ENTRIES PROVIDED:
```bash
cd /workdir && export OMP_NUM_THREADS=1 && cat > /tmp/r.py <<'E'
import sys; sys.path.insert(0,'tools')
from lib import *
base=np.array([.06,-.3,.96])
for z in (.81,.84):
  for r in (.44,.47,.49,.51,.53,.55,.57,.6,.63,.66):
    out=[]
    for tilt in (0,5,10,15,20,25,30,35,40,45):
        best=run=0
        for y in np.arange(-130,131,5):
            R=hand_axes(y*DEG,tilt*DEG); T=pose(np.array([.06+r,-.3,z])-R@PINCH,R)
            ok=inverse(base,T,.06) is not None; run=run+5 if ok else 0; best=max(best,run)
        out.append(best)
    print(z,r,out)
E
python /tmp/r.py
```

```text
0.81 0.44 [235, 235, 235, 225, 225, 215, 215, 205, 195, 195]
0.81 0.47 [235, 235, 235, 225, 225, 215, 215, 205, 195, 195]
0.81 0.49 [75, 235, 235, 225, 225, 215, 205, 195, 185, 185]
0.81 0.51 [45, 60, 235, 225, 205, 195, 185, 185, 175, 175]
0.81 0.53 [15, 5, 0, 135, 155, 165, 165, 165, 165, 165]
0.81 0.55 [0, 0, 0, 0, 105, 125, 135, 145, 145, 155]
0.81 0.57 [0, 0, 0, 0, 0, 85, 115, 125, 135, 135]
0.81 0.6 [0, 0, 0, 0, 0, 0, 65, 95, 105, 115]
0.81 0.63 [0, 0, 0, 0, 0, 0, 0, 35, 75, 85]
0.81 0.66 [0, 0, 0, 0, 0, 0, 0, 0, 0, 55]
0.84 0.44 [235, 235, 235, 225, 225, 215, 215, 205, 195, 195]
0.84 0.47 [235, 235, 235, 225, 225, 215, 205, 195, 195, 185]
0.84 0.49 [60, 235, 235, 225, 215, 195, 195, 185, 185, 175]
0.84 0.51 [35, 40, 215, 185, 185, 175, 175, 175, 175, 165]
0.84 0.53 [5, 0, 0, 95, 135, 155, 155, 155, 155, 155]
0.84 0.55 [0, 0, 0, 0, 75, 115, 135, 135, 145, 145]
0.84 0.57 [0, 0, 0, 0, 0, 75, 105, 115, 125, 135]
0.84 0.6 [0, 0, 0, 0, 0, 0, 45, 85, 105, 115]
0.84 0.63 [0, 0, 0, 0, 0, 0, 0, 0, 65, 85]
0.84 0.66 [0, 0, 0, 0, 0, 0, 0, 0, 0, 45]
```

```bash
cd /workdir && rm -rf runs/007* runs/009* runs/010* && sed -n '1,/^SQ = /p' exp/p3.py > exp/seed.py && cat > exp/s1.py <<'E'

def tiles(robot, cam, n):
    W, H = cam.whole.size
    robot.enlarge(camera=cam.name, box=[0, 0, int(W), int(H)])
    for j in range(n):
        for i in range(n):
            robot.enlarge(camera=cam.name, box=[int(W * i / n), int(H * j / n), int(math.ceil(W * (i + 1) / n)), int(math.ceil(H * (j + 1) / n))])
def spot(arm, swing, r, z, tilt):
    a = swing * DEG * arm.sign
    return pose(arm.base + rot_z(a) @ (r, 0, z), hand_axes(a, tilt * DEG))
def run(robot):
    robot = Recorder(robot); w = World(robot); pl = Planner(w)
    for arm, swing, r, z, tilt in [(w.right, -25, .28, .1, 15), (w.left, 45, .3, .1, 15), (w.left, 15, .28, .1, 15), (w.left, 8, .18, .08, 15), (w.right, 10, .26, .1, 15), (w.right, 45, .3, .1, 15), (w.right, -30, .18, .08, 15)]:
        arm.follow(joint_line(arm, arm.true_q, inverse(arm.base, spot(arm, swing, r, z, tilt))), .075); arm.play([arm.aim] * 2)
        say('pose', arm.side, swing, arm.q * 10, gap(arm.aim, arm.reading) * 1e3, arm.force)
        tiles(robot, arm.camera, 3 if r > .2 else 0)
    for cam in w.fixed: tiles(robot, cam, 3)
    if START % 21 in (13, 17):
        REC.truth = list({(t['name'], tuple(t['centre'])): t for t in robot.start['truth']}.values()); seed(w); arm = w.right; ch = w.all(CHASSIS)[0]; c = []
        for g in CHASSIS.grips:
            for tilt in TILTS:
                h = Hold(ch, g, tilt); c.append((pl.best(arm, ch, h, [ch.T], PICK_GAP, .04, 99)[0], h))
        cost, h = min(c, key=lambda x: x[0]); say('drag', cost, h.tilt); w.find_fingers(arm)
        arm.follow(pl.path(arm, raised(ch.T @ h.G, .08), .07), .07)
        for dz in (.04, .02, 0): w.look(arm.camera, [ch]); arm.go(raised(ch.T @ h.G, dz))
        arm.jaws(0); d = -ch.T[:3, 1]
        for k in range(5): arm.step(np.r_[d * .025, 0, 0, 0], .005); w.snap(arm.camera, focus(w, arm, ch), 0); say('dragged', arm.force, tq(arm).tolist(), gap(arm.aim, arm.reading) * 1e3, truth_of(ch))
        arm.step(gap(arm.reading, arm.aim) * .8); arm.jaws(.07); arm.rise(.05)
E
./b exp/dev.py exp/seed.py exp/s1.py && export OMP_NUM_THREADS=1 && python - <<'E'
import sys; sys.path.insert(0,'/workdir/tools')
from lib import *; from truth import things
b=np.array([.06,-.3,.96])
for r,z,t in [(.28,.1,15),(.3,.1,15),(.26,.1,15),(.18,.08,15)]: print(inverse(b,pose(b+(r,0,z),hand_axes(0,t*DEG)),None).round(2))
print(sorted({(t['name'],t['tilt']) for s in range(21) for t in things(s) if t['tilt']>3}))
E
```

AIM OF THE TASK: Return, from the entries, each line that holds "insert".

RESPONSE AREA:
import sys; sys.path.insert(0,'tools')
import sys; sys.path.insert(0,'/workdir/tools')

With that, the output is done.